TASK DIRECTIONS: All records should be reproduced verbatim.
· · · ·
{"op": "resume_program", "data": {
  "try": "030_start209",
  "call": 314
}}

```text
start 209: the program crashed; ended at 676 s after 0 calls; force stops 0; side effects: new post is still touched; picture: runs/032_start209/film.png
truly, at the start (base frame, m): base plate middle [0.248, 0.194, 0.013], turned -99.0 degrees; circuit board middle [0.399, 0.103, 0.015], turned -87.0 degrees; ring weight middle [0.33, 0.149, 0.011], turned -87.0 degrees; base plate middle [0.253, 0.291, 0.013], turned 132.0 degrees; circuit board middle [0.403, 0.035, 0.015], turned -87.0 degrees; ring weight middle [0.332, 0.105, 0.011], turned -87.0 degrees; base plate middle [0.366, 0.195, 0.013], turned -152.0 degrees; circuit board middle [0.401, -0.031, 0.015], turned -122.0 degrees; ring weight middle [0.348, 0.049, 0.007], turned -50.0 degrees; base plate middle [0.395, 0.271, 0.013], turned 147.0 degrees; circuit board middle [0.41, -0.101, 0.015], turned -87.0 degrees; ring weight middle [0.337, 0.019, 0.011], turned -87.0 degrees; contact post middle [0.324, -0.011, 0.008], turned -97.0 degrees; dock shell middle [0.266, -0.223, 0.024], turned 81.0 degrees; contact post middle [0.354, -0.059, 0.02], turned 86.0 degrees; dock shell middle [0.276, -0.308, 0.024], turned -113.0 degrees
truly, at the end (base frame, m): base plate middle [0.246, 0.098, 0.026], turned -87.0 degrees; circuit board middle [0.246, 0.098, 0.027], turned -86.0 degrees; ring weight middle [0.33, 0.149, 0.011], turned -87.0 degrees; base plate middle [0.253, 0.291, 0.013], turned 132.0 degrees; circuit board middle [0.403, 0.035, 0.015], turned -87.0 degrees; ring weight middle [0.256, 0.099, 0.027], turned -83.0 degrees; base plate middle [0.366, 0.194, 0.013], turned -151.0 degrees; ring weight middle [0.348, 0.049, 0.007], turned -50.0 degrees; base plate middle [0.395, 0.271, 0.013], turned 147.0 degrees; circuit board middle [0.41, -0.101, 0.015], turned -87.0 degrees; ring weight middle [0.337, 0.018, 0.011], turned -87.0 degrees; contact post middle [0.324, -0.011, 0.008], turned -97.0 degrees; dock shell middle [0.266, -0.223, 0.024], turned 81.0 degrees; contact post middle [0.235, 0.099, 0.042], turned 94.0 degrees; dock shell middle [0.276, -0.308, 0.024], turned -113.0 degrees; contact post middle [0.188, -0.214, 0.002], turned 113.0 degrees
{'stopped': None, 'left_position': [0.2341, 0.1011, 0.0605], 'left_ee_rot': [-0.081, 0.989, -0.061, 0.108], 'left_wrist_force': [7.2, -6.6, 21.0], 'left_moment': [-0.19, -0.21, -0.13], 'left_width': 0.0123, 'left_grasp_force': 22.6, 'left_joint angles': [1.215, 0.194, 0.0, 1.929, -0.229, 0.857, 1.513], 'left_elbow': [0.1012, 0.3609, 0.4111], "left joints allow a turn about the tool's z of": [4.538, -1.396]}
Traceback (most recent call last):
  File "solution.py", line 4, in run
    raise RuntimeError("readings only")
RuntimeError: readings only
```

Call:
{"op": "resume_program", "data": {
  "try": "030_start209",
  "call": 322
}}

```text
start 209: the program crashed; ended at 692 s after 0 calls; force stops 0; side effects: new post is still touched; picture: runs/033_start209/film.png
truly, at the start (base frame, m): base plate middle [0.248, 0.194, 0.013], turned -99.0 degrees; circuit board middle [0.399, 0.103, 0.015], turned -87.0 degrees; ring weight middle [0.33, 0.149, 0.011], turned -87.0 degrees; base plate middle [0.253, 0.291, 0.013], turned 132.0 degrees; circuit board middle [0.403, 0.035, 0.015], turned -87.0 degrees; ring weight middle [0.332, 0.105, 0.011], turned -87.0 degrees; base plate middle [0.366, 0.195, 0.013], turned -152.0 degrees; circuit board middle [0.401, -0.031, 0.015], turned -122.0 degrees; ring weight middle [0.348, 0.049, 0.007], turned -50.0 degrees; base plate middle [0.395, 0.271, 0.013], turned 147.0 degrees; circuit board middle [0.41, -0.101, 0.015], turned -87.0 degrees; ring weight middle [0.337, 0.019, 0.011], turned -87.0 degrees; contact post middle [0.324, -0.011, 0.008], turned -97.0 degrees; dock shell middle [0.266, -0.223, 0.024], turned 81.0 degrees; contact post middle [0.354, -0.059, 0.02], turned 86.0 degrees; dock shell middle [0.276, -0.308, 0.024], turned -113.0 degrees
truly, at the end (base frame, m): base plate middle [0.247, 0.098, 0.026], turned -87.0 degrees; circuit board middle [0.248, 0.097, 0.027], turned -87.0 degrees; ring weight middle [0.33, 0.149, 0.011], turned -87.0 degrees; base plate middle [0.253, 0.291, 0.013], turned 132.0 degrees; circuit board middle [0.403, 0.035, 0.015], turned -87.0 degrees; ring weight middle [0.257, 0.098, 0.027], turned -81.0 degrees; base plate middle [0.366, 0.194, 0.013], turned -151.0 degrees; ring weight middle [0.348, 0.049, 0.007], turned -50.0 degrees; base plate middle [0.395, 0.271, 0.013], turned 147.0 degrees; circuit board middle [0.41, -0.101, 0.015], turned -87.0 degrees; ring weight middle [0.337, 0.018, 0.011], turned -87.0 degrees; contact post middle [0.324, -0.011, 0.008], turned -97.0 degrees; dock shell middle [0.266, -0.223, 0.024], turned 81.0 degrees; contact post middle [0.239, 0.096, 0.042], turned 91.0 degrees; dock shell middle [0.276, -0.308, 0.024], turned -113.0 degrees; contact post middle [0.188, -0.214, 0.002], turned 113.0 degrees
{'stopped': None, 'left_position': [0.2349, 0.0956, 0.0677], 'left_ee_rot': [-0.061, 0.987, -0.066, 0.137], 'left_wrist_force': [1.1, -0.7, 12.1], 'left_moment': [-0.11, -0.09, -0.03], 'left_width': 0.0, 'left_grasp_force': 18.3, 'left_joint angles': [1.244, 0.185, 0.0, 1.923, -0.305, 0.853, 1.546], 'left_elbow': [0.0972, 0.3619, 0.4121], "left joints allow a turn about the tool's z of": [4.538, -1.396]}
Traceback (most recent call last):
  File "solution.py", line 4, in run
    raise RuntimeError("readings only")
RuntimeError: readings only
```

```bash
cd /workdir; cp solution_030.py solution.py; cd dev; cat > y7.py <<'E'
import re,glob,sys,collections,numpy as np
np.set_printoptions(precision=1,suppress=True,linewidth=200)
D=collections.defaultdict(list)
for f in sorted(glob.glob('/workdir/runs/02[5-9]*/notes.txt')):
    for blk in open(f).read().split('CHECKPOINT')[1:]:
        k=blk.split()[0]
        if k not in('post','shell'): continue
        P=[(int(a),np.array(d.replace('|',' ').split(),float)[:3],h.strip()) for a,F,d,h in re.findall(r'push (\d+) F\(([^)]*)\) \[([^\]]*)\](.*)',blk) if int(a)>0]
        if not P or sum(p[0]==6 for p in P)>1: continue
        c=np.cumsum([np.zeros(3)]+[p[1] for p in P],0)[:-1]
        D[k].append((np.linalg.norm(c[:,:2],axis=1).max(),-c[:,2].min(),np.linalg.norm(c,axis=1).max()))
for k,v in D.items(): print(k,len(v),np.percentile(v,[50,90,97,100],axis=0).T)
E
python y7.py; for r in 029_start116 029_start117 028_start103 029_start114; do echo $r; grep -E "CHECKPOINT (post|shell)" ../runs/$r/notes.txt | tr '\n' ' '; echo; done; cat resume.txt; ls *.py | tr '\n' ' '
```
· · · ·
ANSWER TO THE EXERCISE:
{"op": "resume_program", "data": {
  "try": "030_start209",
  "call": 314
}}

```text
start 209: the program crashed; ended at 676 s after 0 calls; force stops 0; side effects: new post is still touched; picture: runs/032_start209/film.png
truly, at the start (base frame, m): base plate middle [0.248, 0.194, 0.013], turned -99.0 degrees; circuit board middle [0.399, 0.103, 0.015], turned -87.0 degrees; ring weight middle [0.33, 0.149, 0.011], turned -87.0 degrees; base plate middle [0.253, 0.291, 0.013], turned 132.0 degrees; circuit board middle [0.403, 0.035, 0.015], turned -87.0 degrees; ring weight middle [0.332, 0.105, 0.011], turned -87.0 degrees; base plate middle [0.366, 0.195, 0.013], turned -152.0 degrees; circuit board middle [0.401, -0.031, 0.015], turned -122.0 degrees; ring weight middle [0.348, 0.049, 0.007], turned -50.0 degrees; base plate middle [0.395, 0.271, 0.013], turned 147.0 degrees; circuit board middle [0.41, -0.101, 0.015], turned -87.0 degrees; ring weight middle [0.337, 0.019, 0.011], turned -87.0 degrees; contact post middle [0.324, -0.011, 0.008], turned -97.0 degrees; dock shell middle [0.266, -0.223, 0.024], turned 81.0 degrees; contact post middle [0.354, -0.059, 0.02], turned 86.0 degrees; dock shell middle [0.276, -0.308, 0.024], turned -113.0 degrees
truly, at the end (base frame, m): base plate middle [0.246, 0.098, 0.026], turned -87.0 degrees; circuit board middle [0.246, 0.098, 0.027], turned -86.0 degrees; ring weight middle [0.33, 0.149, 0.011], turned -87.0 degrees; base plate middle [0.253, 0.291, 0.013], turned 132.0 degrees; circuit board middle [0.403, 0.035, 0.015], turned -87.0 degrees; ring weight middle [0.256, 0.099, 0.027], turned -83.0 degrees; base plate middle [0.366, 0.194, 0.013], turned -151.0 degrees; ring weight middle [0.348, 0.049, 0.007], turned -50.0 degrees; base plate middle [0.395, 0.271, 0.013], turned 147.0 degrees; circuit board middle [0.41, -0.101, 0.015], turned -87.0 degrees; ring weight middle [0.337, 0.018, 0.011], turned -87.0 degrees; contact post middle [0.324, -0.011, 0.008], turned -97.0 degrees; dock shell middle [0.266, -0.223, 0.024], turned 81.0 degrees; contact post middle [0.235, 0.099, 0.042], turned 94.0 degrees; dock shell middle [0.276, -0.308, 0.024], turned -113.0 degrees; contact post middle [0.188, -0.214, 0.002], turned 113.0 degrees
{'stopped': None, 'left_position': [0.2341, 0.1011, 0.0605], 'left_ee_rot': [-0.081, 0.989, -0.061, 0.108], 'left_wrist_force': [7.2, -6.6, 21.0], 'left_moment': [-0.19, -0.21, -0.13], 'left_width': 0.0123, 'left_grasp_force': 22.6, 'left_joint angles': [1.215, 0.194, 0.0, 1.929, -0.229, 0.857, 1.513], 'left_elbow': [0.1012, 0.3609, 0.4111], "left joints allow a turn about the tool's z of": [4.538, -1.396]}
Traceback (most recent call last):
  File "solution.py", line 4, in run
    raise RuntimeError("readings only")
RuntimeError: readings only
```

Call:
{"op": "resume_program", "data": {
  "try": "030_start209",
  "call": 322
}}

```text
start 209: the program crashed; ended at 692 s after 0 calls; force stops 0; side effects: new post is still touched; picture: runs/033_start209/film.png
truly, at the start (base frame, m): base plate middle [0.248, 0.194, 0.013], turned -99.0 degrees; circuit board middle [0.399, 0.103, 0.015], turned -87.0 degrees; ring weight middle [0.33, 0.149, 0.011], turned -87.0 degrees; base plate middle [0.253, 0.291, 0.013], turned 132.0 degrees; circuit board middle [0.403, 0.035, 0.015], turned -87.0 degrees; ring weight middle [0.332, 0.105, 0.011], turned -87.0 degrees; base plate middle [0.366, 0.195, 0.013], turned -152.0 degrees; circuit board middle [0.401, -0.031, 0.015], turned -122.0 degrees; ring weight middle [0.348, 0.049, 0.007], turned -50.0 degrees; base plate middle [0.395, 0.271, 0.013], turned 147.0 degrees; circuit board middle [0.41, -0.101, 0.015], turned -87.0 degrees; ring weight middle [0.337, 0.019, 0.011], turned -87.0 degrees; contact post middle [0.324, -0.011, 0.008], turned -97.0 degrees; dock shell middle [0.266, -0.223, 0.024], turned 81.0 degrees; contact post middle [0.354, -0.059, 0.02], turned 86.0 degrees; dock shell middle [0.276, -0.308, 0.024], turned -113.0 degrees
truly, at the end (base frame, m): base plate middle [0.247, 0.098, 0.026], turned -87.0 degrees; circuit board middle [0.248, 0.097, 0.027], turned -87.0 degrees; ring weight middle [0.33, 0.149, 0.011], turned -87.0 degrees; base plate middle [0.253, 0.291, 0.013], turned 132.0 degrees; circuit board middle [0.403, 0.035, 0.015], turned -87.0 degrees; ring weight middle [0.257, 0.098, 0.027], turned -81.0 degrees; base plate middle [0.366, 0.194, 0.013], turned -151.0 degrees; ring weight middle [0.348, 0.049, 0.007], turned -50.0 degrees; base plate middle [0.395, 0.271, 0.013], turned 147.0 degrees; circuit board middle [0.41, -0.101, 0.015], turned -87.0 degrees; ring weight middle [0.337, 0.018, 0.011], turned -87.0 degrees; contact post middle [0.324, -0.011, 0.008], turned -97.0 degrees; dock shell middle [0.266, -0.223, 0.024], turned 81.0 degrees; contact post middle [0.239, 0.096, 0.042], turned 91.0 degrees; dock shell middle [0.276, -0.308, 0.024], turned -113.0 degrees; contact post middle [0.188, -0.214, 0.002], turned 113.0 degrees
{'stopped': None, 'left_position': [0.2349, 0.0956, 0.0677], 'left_ee_rot': [-0.061, 0.987, -0.066, 0.137], 'left_wrist_force': [1.1, -0.7, 12.1], 'left_moment': [-0.11, -0.09, -0.03], 'left_width': 0.0, 'left_grasp_force': 18.3, 'left_joint angles': [1.244, 0.185, 0.0, 1.923, -0.305, 0.853, 1.546], 'left_elbow': [0.0972, 0.3619, 0.4121], "left joints allow a turn about the tool's z of": [4.538, -1.396]}
Traceback (most recent call last):
  File "solution.py", line 4, in run
    raise RuntimeError("readings only")
RuntimeError: readings only
```

```bash
cd /workdir; cp solution_030.py solution.py; cd dev; cat > y7.py <<'E'
import re,glob,sys,collections,numpy as np
np.set_printoptions(precision=1,suppress=True,linewidth=200)
D=collections.defaultdict(list)
for f in sorted(glob.glob('/workdir/runs/02[5-9]*/notes.txt')):
    for blk in open(f).read().split('CHECKPOINT')[1:]:
        k=blk.split()[0]
        if k not in('post','shell'): continue
        P=[(int(a),np.array(d.replace('|',' ').split(),float)[:3],h.strip()) for a,F,d,h in re.findall(r'push (\d+) F\(([^)]*)\) \[([^\]]*)\](.*)',blk) if int(a)>0]
        if not P or sum(p[0]==6 for p in P)>1: continue
        c=np.cumsum([np.zeros(3)]+[p[1] for p in P],0)[:-1]
        D[k].append((np.linalg.norm(c[:,:2],axis=1).max(),-c[:,2].min(),np.linalg.norm(c,axis=1).max()))
for k,v in D.items(): print(k,len(v),np.percentile(v,[50,90,97,100],axis=0).T)
E
python y7.py; for r in 029_start116 029_start117 028_start103 029_start114; do echo $r; grep -E "CHECKPOINT (post|shell)" ../runs/$r/notes.txt | tr '\n' ' '; echo; done; cat resume.txt; ls *.py | tr '\n' ' '
```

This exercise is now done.